EMİN SARAÇ HOCAEFENDİ İLE SON DEVİR ALİMLERİMİZ ÜZERİNE..(1)
Salihlerin anıldığı yere rahmet-i İlahi nazil olur.” Fatih Camiinin imam odalarının birinde, 02. 02. 2007 tarihinde, Osmanlı ulemasının bakâyâsı mübarek bir insanla karşı karşıyayız. Hiç randevu almadan gittiğim ilk mülakat oluyor bu.
“Salihlerin anıldığı yere rahmet-i İlahi nazil olur.”
Fatih Camiinin imam odalarının birinde, 02. 02. 2007 tarihinde, Osmanlı ulemasının bakâyâsı mübarek bir insanla karşı karşıyayız. Hiç randevu almadan gittiğim ilk mülakat oluyor bu. Emin Saraç Hocaefendi şefkati ile içimi öyle ısıtıyor ki, iki saat boyunca, baş başa, unutamayacağım bir sohbet gerçekleşiyor. İkimizin de, ulemamıza duyduğumuz derin sevgi ve hayranlığın sonucu bu röportaj meydana çıkıyor.
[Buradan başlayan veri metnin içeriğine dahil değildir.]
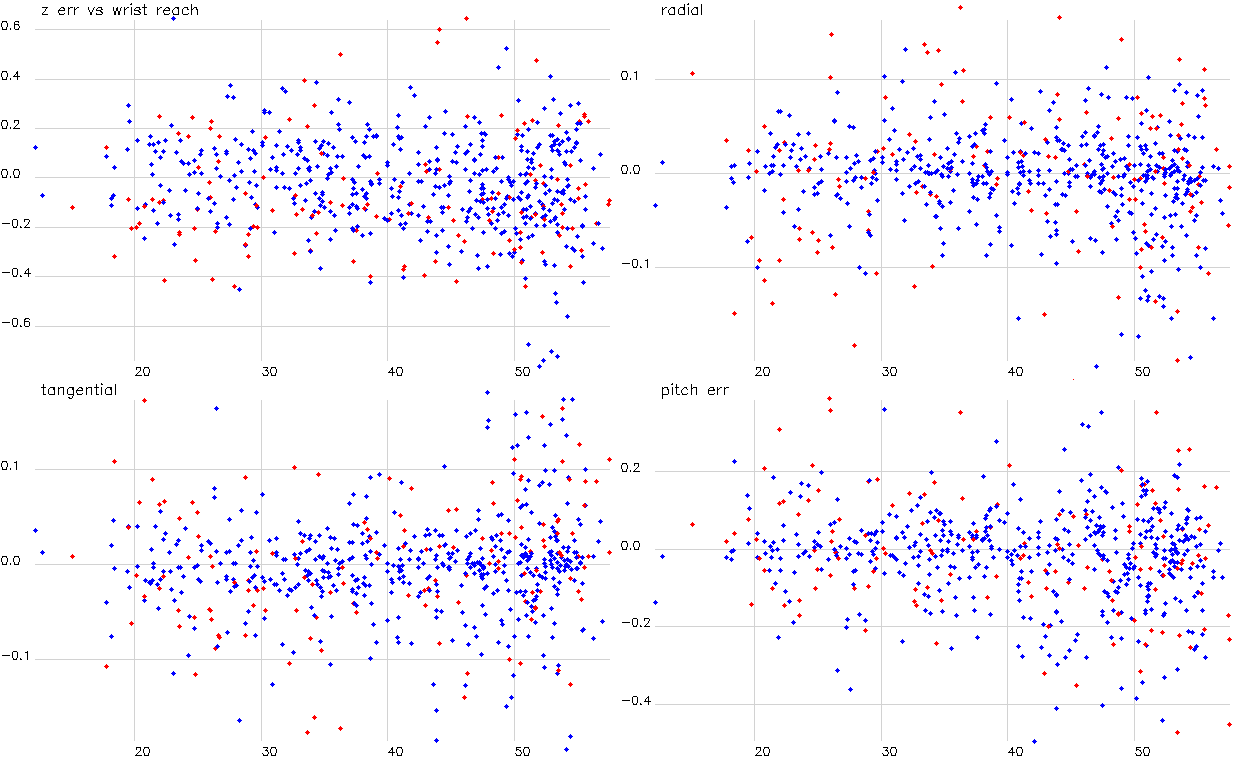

Bir çınarın gümbür gümbür devrilirken bile arkasında bıraktığı ilim, irfan, edep hazinesi karşısında hayranlıkla dinliyorum kendisini..
Hocamızın yetişebildiği herkesi sormaya çalıştım kendilerine.. İlk defa duyduğum birçok şey oldu. Hâlbuki kendisi ile yapılan mülakatların çoğunu okumuştum. Ama bu gibi zatlar her defasında değişik koku veren bir çiçek gibi adeta..
Hocaefendi 1943 yılında başladığı ilim serüvenine hâlâ aynı aşk ve şevkle devam ediyorlar. Fatih Camiinde sabah saat 10’da başlayan dersleri, özellikle Pazar günü Şifa-yı Şerif takrirleri kaçırılmayacak fırsatlar aslında..
Kendisini görünce, dinleyince şu sözü hatırladım; “İrfan sahibi, gün geçirmiş insanlarla bir saatlik sohbet birkaç cilt kitaba bedeldir.”
Kendilerine her şey için çok teşekkür ediyorum. Allah(cc) onu hayırlı ömürlerle muammer eylesin de, emsalini yetiştirmekle bizi serfiraz buyursun.
Hocamıza ilk sorumuz İskilipli Atıf Efendi hakkında oluyor..
-Ali Haydar Efendi, İskilipli Atıf Efendi için “O azimetle amel etti, biz ruhsatla amel ettik” der, ellerini dizlerine vurur “Atıf Efendi kardeşimiz kazandı, biz kaybettik” derdi.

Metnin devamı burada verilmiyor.